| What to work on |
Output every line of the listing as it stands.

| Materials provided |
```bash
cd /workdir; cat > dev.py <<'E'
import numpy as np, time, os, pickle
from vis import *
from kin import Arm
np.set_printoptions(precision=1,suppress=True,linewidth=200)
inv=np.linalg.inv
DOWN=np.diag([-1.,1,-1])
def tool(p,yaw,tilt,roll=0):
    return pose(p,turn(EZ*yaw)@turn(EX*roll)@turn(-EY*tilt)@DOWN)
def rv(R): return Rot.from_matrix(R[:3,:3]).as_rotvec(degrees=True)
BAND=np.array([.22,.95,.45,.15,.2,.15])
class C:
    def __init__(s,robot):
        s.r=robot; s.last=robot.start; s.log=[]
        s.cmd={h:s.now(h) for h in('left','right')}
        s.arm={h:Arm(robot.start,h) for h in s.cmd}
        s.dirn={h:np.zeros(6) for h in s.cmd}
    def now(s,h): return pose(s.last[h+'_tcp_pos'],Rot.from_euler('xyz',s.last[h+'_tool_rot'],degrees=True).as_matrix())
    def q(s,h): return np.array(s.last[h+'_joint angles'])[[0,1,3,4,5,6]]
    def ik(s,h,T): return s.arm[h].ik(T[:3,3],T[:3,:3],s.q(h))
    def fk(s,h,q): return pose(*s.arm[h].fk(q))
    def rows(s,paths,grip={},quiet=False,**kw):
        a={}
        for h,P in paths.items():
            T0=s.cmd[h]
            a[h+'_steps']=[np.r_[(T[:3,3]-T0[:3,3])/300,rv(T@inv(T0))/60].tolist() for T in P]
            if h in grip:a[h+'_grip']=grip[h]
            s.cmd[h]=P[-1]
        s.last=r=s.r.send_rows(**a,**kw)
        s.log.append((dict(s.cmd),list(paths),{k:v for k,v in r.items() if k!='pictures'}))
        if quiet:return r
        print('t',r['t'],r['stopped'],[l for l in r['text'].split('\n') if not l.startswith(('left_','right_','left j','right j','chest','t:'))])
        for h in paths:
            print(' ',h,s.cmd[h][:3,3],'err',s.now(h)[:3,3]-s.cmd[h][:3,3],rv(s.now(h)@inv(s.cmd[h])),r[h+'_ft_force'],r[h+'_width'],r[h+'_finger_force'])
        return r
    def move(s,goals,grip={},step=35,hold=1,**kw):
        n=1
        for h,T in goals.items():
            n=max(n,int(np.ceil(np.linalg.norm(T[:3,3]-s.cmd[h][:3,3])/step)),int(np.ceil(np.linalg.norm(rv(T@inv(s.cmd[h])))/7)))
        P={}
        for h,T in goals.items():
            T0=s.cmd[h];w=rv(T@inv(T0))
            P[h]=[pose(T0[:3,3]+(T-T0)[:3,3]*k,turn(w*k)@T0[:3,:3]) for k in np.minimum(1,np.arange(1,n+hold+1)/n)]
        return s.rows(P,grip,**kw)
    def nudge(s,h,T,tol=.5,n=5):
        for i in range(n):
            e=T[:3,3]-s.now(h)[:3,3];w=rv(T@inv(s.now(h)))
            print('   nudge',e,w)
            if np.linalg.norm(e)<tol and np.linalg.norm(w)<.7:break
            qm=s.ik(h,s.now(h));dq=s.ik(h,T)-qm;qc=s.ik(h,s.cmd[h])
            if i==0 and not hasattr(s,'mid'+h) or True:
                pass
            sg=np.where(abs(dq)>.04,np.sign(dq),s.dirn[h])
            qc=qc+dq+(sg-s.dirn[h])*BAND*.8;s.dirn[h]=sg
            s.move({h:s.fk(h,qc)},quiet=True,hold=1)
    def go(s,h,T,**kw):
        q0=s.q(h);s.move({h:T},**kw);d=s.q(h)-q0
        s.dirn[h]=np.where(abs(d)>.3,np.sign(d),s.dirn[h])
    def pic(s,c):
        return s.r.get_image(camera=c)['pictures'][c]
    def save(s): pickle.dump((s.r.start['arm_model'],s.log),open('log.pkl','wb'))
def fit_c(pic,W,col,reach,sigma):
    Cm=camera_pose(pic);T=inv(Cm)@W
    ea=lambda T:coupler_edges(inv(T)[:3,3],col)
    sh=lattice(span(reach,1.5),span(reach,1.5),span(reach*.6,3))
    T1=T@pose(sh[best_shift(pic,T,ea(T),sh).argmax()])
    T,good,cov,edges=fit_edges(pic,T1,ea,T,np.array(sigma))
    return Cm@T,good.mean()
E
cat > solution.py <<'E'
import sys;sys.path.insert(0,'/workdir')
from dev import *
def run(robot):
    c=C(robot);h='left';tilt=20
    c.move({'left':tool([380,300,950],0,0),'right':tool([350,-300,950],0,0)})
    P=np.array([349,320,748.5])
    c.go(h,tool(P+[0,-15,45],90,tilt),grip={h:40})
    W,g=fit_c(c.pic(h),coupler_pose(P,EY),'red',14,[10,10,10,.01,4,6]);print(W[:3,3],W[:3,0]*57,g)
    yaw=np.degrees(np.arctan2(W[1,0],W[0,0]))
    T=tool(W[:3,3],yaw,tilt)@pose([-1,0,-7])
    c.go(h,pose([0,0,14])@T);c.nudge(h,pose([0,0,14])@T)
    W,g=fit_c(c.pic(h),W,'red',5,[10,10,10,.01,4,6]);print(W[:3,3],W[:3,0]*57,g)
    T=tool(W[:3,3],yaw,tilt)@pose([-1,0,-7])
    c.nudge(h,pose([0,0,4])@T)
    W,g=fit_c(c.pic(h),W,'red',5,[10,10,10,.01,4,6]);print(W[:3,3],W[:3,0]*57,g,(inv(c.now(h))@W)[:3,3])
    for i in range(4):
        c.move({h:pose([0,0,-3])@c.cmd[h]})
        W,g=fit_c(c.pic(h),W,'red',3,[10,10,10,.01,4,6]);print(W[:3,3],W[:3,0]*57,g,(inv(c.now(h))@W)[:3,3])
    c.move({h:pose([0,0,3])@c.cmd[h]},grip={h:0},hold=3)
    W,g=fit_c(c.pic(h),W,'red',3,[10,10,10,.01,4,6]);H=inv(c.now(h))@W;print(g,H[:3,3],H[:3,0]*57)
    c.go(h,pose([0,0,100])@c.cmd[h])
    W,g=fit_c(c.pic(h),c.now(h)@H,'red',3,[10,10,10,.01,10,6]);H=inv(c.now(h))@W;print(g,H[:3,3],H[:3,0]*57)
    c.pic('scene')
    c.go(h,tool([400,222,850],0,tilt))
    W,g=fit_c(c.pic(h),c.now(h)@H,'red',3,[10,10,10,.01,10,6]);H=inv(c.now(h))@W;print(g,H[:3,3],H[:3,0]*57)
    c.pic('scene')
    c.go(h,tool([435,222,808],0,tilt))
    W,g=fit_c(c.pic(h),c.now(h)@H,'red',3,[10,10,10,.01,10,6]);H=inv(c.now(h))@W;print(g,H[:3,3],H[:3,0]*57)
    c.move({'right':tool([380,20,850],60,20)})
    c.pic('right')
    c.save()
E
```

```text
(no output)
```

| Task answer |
```bash
cd /workdir; cat > dev.py <<'E'
import numpy as np, time, os, pickle
from vis import *
from kin import Arm
np.set_printoptions(precision=1,suppress=True,linewidth=200)
inv=np.linalg.inv
DOWN=np.diag([-1.,1,-1])
def tool(p,yaw,tilt,roll=0):
    return pose(p,turn(EZ*yaw)@turn(EX*roll)@turn(-EY*tilt)@DOWN)
def rv(R): return Rot.from_matrix(R[:3,:3]).as_rotvec(degrees=True)
BAND=np.array([.22,.95,.45,.15,.2,.15])
class C:
    def __init__(s,robot):
        s.r=robot; s.last=robot.start; s.log=[]
        s.cmd={h:s.now(h) for h in('left','right')}
        s.arm={h:Arm(robot.start,h) for h in s.cmd}
        s.dirn={h:np.zeros(6) for h in s.cmd}
    def now(s,h): return pose(s.last[h+'_tcp_pos'],Rot.from_euler('xyz',s.last[h+'_tool_rot'],degrees=True).as_matrix())
    def q(s,h): return np.array(s.last[h+'_joint angles'])[[0,1,3,4,5,6]]
    def ik(s,h,T): return s.arm[h].ik(T[:3,3],T[:3,:3],s.q(h))
    def fk(s,h,q): return pose(*s.arm[h].fk(q))
    def rows(s,paths,grip={},quiet=False,**kw):
        a={}
        for h,P in paths.items():
            T0=s.cmd[h]
            a[h+'_steps']=[np.r_[(T[:3,3]-T0[:3,3])/300,rv(T@inv(T0))/60].tolist() for T in P]
            if h in grip:a[h+'_grip']=grip[h]
            s.cmd[h]=P[-1]
        s.last=r=s.r.send_rows(**a,**kw)
        s.log.append((dict(s.cmd),list(paths),{k:v for k,v in r.items() if k!='pictures'}))
        if quiet:return r
        print('t',r['t'],r['stopped'],[l for l in r['text'].split('\n') if not l.startswith(('left_','right_','left j','right j','chest','t:'))])
        for h in paths:
            print(' ',h,s.cmd[h][:3,3],'err',s.now(h)[:3,3]-s.cmd[h][:3,3],rv(s.now(h)@inv(s.cmd[h])),r[h+'_ft_force'],r[h+'_width'],r[h+'_finger_force'])
        return r
    def move(s,goals,grip={},step=35,hold=1,**kw):
        n=1
        for h,T in goals.items():
            n=max(n,int(np.ceil(np.linalg.norm(T[:3,3]-s.cmd[h][:3,3])/step)),int(np.ceil(np.linalg.norm(rv(T@inv(s.cmd[h])))/7)))
        P={}
        for h,T in goals.items():
            T0=s.cmd[h];w=rv(T@inv(T0))
            P[h]=[pose(T0[:3,3]+(T-T0)[:3,3]*k,turn(w*k)@T0[:3,:3]) for k in np.minimum(1,np.arange(1,n+hold+1)/n)]
        return s.rows(P,grip,**kw)
    def nudge(s,h,T,tol=.5,n=5):
        for i in range(n):
            e=T[:3,3]-s.now(h)[:3,3];w=rv(T@inv(s.now(h)))
            print('   nudge',e,w)
            if np.linalg.norm(e)<tol and np.linalg.norm(w)<.7:break
            qm=s.ik(h,s.now(h));dq=s.ik(h,T)-qm;qc=s.ik(h,s.cmd[h])
            if i==0 and not hasattr(s,'mid'+h) or True:
                pass
            sg=np.where(abs(dq)>.04,np.sign(dq),s.dirn[h])
            qc=qc+dq+(sg-s.dirn[h])*BAND*.8;s.dirn[h]=sg
            s.move({h:s.fk(h,qc)},quiet=True,hold=1)
    def go(s,h,T,**kw):
        q0=s.q(h);s.move({h:T},**kw);d=s.q(h)-q0
        s.dirn[h]=np.where(abs(d)>.3,np.sign(d),s.dirn[h])
    def pic(s,c):
        return s.r.get_image(camera=c)['pictures'][c]
    def save(s): pickle.dump((s.r.start['arm_model'],s.log),open('log.pkl','wb'))
def fit_c(pic,W,col,reach,sigma):
    Cm=camera_pose(pic);T=inv(Cm)@W
    ea=lambda T:coupler_edges(inv(T)[:3,3],col)
    sh=lattice(span(reach,1.5),span(reach,1.5),span(reach*.6,3))
    T1=T@pose(sh[best_shift(pic,T,ea(T),sh).argmax()])
    T,good,cov,edges=fit_edges(pic,T1,ea,T,np.array(sigma))
    return Cm@T,good.mean()
E
cat > solution.py <<'E'
import sys;sys.path.insert(0,'/workdir')
from dev import *
def run(robot):
    c=C(robot);h='left';tilt=20
    c.move({'left':tool([380,300,950],0,0),'right':tool([350,-300,950],0,0)})
    P=np.array([349,320,748.5])
    c.go(h,tool(P+[0,-15,45],90,tilt),grip={h:40})
    W,g=fit_c(c.pic(h),coupler_pose(P,EY),'red',14,[10,10,10,.01,4,6]);print(W[:3,3],W[:3,0]*57,g)
    yaw=np.degrees(np.arctan2(W[1,0],W[0,0]))
    T=tool(W[:3,3],yaw,tilt)@pose([-1,0,-7])
    c.go(h,pose([0,0,14])@T);c.nudge(h,pose([0,0,14])@T)
    W,g=fit_c(c.pic(h),W,'red',5,[10,10,10,.01,4,6]);print(W[:3,3],W[:3,0]*57,g)
    T=tool(W[:3,3],yaw,tilt)@pose([-1,0,-7])
    c.nudge(h,pose([0,0,4])@T)
    W,g=fit_c(c.pic(h),W,'red',5,[10,10,10,.01,4,6]);print(W[:3,3],W[:3,0]*57,g,(inv(c.now(h))@W)[:3,3])
    for i in range(4):
        c.move({h:pose([0,0,-3])@c.cmd[h]})
        W,g=fit_c(c.pic(h),W,'red',3,[10,10,10,.01,4,6]);print(W[:3,3],W[:3,0]*57,g,(inv(c.now(h))@W)[:3,3])
    c.move({h:pose([0,0,3])@c.cmd[h]},grip={h:0},hold=3)
    W,g=fit_c(c.pic(h),W,'red',3,[10,10,10,.01,4,6]);H=inv(c.now(h))@W;print(g,H[:3,3],H[:3,0]*57)
    c.go(h,pose([0,0,100])@c.cmd[h])
    W,g=fit_c(c.pic(h),c.now(h)@H,'red',3,[10,10,10,.01,10,6]);H=inv(c.now(h))@W;print(g,H[:3,3],H[:3,0]*57)
    c.pic('scene')
    c.go(h,tool([400,222,850],0,tilt))
    W,g=fit_c(c.pic(h),c.now(h)@H,'red',3,[10,10,10,.01,10,6]);H=inv(c.now(h))@W;print(g,H[:3,3],H[:3,0]*57)
    c.pic('scene')
    c.go(h,tool([435,222,808],0,tilt))
    W,g=fit_c(c.pic(h),c.now(h)@H,'red',3,[10,10,10,.01,10,6]);H=inv(c.now(h))@W;print(g,H[:3,3],H[:3,0]*57)
    c.move({'right':tool([380,20,850],60,20)})
    c.pic('right')
    c.save()
E
```

```text
(no output)
```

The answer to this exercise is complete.